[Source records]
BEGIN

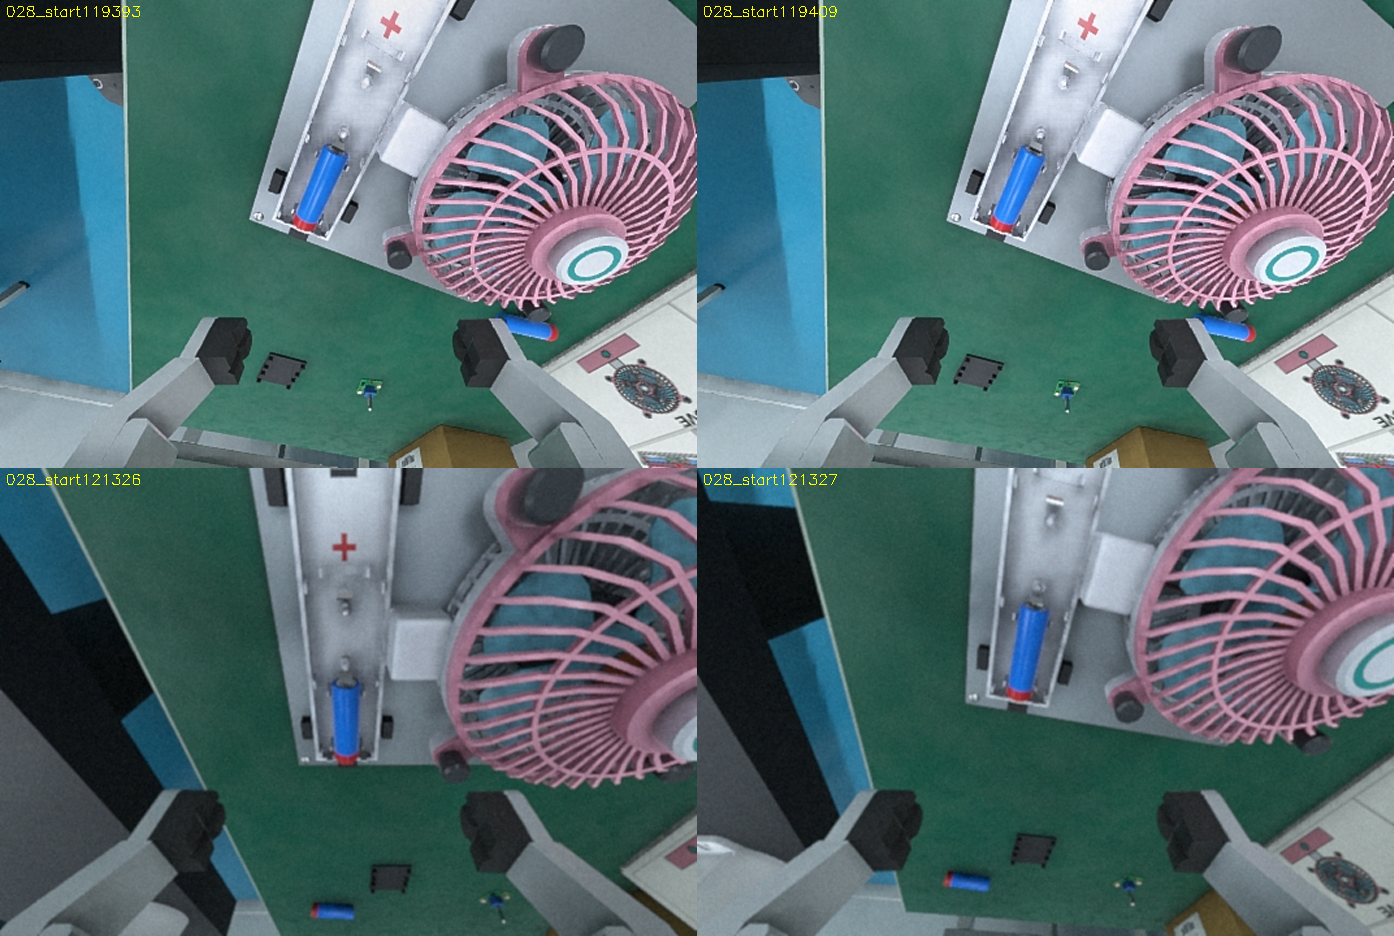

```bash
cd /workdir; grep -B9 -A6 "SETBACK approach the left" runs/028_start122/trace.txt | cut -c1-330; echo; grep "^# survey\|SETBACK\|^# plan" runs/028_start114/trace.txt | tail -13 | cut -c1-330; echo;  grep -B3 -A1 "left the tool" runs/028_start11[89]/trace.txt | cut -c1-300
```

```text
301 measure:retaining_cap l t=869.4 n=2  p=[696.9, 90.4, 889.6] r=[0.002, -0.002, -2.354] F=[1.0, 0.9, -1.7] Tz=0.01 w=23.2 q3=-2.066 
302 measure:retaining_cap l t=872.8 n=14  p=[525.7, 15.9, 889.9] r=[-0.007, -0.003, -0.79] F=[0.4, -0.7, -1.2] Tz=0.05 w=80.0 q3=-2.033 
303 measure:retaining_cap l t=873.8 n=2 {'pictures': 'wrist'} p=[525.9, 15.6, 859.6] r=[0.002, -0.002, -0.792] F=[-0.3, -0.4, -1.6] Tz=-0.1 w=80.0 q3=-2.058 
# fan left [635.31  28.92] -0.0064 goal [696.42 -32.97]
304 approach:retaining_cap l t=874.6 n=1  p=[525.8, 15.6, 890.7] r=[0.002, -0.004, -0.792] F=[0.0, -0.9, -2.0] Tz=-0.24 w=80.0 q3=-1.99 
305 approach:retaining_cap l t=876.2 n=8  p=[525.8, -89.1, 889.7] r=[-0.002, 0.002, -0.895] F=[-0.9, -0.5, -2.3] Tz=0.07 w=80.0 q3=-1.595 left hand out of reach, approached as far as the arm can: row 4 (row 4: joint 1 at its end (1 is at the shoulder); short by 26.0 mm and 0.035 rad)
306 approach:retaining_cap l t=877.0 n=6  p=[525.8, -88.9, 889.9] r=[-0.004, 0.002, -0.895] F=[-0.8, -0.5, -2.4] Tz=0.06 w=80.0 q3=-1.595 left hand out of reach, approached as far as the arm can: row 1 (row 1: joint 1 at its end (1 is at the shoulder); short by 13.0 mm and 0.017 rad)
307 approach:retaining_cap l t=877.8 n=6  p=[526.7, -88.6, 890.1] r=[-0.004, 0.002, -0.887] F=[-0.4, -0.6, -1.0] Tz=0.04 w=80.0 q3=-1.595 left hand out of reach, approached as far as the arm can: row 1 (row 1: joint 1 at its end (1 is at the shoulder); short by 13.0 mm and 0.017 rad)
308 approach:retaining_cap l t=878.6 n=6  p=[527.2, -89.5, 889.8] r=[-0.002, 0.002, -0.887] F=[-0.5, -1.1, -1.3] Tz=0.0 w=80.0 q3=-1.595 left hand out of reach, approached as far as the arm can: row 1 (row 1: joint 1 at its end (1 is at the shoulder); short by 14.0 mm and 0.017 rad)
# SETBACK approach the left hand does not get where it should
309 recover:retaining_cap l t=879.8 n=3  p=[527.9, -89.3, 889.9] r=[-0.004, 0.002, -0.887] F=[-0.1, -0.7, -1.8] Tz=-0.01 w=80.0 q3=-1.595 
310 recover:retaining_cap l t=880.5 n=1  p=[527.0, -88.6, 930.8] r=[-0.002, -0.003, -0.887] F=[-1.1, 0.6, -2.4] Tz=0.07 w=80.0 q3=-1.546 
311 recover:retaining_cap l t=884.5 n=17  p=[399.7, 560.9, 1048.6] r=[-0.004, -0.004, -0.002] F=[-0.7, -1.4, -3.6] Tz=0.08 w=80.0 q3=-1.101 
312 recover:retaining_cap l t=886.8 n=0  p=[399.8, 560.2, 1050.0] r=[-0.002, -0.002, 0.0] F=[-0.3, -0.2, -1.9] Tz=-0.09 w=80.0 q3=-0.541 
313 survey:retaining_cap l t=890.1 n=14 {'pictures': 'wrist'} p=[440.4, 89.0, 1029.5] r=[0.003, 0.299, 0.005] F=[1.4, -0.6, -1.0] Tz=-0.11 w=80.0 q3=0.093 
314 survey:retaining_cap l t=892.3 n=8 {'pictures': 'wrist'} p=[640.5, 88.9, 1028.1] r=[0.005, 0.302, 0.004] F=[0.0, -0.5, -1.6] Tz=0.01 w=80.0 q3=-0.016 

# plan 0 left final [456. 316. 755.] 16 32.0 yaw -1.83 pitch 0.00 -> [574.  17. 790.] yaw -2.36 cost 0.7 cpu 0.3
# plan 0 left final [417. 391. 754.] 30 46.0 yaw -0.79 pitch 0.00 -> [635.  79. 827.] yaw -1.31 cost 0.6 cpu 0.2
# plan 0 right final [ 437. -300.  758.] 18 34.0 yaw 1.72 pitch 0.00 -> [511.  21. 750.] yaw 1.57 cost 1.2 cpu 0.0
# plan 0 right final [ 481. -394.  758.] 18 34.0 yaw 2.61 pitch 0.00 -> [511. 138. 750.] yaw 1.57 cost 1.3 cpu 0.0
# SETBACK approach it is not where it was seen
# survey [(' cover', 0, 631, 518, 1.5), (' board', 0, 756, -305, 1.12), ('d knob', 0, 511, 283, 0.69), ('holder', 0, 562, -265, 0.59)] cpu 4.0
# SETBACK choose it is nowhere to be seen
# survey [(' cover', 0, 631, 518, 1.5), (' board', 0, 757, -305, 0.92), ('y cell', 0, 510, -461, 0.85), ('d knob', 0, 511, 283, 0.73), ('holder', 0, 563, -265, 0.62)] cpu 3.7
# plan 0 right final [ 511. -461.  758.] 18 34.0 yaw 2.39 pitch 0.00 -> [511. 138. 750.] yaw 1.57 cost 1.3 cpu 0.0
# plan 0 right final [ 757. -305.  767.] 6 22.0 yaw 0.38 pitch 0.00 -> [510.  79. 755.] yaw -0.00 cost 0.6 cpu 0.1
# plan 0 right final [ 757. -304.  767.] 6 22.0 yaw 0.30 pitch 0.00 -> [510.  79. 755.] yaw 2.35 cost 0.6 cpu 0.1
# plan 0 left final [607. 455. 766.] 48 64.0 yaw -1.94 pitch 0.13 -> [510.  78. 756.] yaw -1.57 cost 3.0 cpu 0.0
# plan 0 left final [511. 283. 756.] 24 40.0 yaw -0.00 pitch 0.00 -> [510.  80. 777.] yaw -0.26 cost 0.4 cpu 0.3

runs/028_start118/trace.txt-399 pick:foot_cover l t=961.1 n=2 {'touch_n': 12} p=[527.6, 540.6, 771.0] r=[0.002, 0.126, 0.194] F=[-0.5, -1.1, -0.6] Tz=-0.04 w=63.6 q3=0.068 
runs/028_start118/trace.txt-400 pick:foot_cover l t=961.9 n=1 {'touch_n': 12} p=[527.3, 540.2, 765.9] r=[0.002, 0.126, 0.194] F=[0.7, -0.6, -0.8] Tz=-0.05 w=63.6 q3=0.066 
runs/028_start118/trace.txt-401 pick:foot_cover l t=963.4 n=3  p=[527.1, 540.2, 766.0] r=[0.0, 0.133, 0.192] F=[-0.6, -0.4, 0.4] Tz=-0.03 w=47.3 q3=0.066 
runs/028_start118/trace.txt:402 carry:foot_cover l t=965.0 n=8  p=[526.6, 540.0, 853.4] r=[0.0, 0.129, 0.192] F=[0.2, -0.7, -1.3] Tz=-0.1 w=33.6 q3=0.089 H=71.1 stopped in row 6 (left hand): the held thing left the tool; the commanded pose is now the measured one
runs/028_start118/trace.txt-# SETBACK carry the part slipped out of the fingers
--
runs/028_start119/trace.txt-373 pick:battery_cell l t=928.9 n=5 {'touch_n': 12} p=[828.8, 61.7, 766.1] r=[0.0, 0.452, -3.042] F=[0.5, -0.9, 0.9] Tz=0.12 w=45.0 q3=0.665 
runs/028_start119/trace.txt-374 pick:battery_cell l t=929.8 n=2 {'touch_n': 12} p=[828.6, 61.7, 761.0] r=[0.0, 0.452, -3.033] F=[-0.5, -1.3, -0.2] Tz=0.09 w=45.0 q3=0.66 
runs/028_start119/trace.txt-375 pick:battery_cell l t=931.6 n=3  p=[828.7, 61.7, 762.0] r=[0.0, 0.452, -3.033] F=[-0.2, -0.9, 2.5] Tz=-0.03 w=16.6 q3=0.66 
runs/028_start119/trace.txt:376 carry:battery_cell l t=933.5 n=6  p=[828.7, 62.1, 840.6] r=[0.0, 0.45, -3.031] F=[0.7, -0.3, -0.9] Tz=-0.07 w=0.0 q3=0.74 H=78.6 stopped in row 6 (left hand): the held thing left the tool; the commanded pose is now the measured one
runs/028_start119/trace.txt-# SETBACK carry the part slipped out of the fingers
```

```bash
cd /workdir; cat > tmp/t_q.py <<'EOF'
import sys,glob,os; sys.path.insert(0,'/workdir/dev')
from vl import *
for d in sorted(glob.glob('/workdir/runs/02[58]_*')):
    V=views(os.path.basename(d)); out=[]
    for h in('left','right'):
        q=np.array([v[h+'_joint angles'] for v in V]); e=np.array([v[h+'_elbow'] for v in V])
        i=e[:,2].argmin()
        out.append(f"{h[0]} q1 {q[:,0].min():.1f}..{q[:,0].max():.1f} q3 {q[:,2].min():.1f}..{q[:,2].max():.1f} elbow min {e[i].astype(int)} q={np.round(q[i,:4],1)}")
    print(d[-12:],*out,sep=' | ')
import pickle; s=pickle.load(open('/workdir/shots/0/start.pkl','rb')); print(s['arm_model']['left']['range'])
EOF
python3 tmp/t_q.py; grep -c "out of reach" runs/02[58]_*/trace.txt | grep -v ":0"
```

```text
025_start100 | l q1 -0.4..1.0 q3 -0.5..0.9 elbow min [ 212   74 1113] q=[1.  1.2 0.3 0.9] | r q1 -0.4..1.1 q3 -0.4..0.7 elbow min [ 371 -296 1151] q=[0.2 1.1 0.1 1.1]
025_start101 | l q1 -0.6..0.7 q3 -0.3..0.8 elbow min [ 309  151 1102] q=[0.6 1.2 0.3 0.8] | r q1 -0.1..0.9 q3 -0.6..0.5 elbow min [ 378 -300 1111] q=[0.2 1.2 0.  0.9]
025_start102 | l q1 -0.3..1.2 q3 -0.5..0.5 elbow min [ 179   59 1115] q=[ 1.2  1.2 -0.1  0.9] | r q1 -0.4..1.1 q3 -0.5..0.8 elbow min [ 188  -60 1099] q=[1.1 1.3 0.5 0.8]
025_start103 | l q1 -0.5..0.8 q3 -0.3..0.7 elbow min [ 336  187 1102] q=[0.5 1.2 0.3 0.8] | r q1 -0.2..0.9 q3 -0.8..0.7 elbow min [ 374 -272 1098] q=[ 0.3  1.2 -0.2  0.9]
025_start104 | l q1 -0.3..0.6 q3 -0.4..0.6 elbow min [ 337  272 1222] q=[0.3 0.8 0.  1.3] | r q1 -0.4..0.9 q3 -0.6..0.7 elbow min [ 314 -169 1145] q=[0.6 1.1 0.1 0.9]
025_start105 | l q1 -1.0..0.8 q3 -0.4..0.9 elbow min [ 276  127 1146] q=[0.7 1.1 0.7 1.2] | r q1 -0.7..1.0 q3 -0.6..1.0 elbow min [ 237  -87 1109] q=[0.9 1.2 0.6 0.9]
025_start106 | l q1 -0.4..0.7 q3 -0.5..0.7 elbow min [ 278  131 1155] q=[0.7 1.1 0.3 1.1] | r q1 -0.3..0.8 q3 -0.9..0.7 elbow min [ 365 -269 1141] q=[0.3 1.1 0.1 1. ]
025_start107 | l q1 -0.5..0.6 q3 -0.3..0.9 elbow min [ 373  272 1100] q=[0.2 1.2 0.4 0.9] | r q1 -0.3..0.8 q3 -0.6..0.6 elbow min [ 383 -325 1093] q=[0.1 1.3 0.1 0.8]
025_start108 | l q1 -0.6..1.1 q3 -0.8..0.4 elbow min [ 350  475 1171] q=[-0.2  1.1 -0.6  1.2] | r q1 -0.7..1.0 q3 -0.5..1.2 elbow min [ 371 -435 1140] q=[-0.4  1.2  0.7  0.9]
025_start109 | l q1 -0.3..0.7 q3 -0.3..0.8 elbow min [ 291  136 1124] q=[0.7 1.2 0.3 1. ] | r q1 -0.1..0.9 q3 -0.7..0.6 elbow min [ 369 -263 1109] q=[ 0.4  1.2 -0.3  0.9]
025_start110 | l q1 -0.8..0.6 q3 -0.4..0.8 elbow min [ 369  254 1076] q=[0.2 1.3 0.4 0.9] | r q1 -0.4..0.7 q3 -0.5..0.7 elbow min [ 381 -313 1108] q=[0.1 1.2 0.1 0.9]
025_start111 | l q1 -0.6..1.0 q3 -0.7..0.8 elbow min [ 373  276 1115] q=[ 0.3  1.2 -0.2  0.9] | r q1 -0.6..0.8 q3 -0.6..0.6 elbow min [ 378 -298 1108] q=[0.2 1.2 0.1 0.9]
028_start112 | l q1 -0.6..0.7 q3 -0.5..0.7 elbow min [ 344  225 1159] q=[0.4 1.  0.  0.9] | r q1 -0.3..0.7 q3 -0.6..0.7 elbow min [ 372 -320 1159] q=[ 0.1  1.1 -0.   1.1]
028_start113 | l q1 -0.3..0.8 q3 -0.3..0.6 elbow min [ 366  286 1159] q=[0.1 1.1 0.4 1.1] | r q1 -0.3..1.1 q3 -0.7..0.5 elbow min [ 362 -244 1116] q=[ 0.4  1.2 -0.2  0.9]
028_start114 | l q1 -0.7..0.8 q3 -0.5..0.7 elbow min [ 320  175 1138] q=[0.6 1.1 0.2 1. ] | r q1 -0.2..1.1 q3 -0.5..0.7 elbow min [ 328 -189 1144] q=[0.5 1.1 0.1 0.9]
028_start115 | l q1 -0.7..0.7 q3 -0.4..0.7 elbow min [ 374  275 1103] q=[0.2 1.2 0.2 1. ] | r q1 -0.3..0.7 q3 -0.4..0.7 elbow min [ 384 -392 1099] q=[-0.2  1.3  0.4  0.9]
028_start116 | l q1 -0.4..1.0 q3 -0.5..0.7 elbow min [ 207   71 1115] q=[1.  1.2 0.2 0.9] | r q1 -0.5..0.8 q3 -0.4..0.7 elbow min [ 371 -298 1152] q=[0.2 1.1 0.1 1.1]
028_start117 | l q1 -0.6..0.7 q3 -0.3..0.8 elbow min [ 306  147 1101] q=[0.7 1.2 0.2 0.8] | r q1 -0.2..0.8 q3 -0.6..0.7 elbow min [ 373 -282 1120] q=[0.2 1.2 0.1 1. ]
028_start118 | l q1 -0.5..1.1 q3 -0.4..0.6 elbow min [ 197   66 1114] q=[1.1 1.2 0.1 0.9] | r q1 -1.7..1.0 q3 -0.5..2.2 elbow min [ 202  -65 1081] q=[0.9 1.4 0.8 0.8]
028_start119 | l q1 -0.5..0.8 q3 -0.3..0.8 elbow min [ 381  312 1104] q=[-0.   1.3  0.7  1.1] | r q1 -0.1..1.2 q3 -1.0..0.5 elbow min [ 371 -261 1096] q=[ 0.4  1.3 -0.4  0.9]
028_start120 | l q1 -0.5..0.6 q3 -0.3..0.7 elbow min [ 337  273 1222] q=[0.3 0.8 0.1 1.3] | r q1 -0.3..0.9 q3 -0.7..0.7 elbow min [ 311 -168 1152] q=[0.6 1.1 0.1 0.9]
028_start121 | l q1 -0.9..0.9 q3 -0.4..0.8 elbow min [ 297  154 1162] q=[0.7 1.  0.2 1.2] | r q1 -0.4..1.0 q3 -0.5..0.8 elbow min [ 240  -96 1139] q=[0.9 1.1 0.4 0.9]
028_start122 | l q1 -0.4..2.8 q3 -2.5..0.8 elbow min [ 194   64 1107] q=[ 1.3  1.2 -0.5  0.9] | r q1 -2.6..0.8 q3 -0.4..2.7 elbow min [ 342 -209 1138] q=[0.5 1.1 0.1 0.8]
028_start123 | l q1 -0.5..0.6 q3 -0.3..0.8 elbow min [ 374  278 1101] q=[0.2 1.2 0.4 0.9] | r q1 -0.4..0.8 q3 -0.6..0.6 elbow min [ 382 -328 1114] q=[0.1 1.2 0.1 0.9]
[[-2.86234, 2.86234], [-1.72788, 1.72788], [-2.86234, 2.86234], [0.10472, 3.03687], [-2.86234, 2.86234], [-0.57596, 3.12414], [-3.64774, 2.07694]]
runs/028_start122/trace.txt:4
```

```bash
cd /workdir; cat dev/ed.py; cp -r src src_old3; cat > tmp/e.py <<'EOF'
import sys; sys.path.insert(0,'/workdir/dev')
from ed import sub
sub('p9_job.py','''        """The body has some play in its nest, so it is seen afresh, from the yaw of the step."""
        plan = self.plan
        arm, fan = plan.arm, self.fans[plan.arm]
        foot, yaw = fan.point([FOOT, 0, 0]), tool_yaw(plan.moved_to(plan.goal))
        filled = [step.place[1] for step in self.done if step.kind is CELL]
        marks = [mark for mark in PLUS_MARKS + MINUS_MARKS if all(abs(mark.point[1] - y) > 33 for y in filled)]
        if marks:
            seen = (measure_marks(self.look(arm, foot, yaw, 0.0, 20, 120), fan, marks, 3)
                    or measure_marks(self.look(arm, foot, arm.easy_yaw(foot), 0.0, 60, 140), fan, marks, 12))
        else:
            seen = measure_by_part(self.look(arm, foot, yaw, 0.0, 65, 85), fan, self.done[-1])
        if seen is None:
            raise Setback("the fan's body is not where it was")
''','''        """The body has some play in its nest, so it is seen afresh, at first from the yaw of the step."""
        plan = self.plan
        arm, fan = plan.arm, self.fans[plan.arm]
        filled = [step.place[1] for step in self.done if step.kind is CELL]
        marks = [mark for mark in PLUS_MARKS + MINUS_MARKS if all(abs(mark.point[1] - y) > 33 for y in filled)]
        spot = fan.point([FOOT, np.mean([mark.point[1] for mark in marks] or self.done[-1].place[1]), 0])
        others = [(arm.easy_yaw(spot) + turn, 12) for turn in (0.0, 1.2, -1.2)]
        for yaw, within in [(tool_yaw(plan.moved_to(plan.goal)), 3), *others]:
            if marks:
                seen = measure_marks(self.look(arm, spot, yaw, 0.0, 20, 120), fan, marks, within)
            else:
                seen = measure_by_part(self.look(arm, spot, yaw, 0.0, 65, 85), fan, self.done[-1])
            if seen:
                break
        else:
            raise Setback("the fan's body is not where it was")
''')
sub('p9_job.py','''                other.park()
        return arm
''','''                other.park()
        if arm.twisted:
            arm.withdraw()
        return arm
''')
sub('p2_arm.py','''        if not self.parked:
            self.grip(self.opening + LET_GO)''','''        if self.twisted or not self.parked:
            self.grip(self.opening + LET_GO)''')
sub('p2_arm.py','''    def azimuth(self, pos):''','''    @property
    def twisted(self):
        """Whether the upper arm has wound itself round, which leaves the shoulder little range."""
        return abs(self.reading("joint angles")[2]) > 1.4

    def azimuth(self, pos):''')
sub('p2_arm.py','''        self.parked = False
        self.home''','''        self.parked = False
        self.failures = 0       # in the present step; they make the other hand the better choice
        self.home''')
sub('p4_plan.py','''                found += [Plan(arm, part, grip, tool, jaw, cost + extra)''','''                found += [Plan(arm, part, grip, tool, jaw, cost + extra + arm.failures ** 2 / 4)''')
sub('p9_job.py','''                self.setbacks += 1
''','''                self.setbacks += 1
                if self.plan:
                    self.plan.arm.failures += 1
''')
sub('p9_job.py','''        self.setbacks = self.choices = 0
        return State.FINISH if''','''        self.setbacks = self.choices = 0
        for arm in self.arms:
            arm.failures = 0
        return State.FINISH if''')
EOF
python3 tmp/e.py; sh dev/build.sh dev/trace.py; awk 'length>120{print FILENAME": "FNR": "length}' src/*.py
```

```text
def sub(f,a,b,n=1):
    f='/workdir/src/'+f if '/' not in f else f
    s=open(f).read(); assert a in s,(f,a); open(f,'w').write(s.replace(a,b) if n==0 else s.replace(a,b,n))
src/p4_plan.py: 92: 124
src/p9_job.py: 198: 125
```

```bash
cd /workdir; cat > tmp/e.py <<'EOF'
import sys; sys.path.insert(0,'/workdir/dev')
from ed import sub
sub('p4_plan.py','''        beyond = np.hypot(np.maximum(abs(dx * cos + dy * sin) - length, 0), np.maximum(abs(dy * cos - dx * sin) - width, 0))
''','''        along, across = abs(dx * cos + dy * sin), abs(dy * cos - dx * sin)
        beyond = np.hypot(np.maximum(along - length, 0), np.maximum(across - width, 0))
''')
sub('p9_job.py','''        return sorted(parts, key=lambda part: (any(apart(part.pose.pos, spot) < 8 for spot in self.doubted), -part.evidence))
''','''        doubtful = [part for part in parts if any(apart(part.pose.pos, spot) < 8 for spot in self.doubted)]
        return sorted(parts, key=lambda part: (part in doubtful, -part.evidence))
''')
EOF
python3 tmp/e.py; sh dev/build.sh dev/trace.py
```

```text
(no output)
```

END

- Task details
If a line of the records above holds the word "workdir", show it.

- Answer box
cd /workdir; grep -B9 -A6 "SETBACK approach the left" runs/028_start122/trace.txt | cut -c1-330; echo; grep "^# survey\|SETBACK\|^# plan" runs/028_start114/trace.txt | tail -13 | cut -c1-330; echo;  grep -B3 -A1 "left the tool" runs/028_start11[89]/trace.txt | cut -c1-300
cd /workdir; cat > tmp/t_q.py <<'EOF'
import sys,glob,os; sys.path.insert(0,'/workdir/dev')
for d in sorted(glob.glob('/workdir/runs/02[58]_*')):
import pickle; s=pickle.load(open('/workdir/shots/0/start.pkl','rb')); print(s['arm_model']['left']['range'])
cd /workdir; cat dev/ed.py; cp -r src src_old3; cat > tmp/e.py <<'EOF'
import sys; sys.path.insert(0,'/workdir/dev')
    f='/workdir/src/'+f if '/' not in f else f
cd /workdir; cat > tmp/e.py <<'EOF'
import sys; sys.path.insert(0,'/workdir/dev')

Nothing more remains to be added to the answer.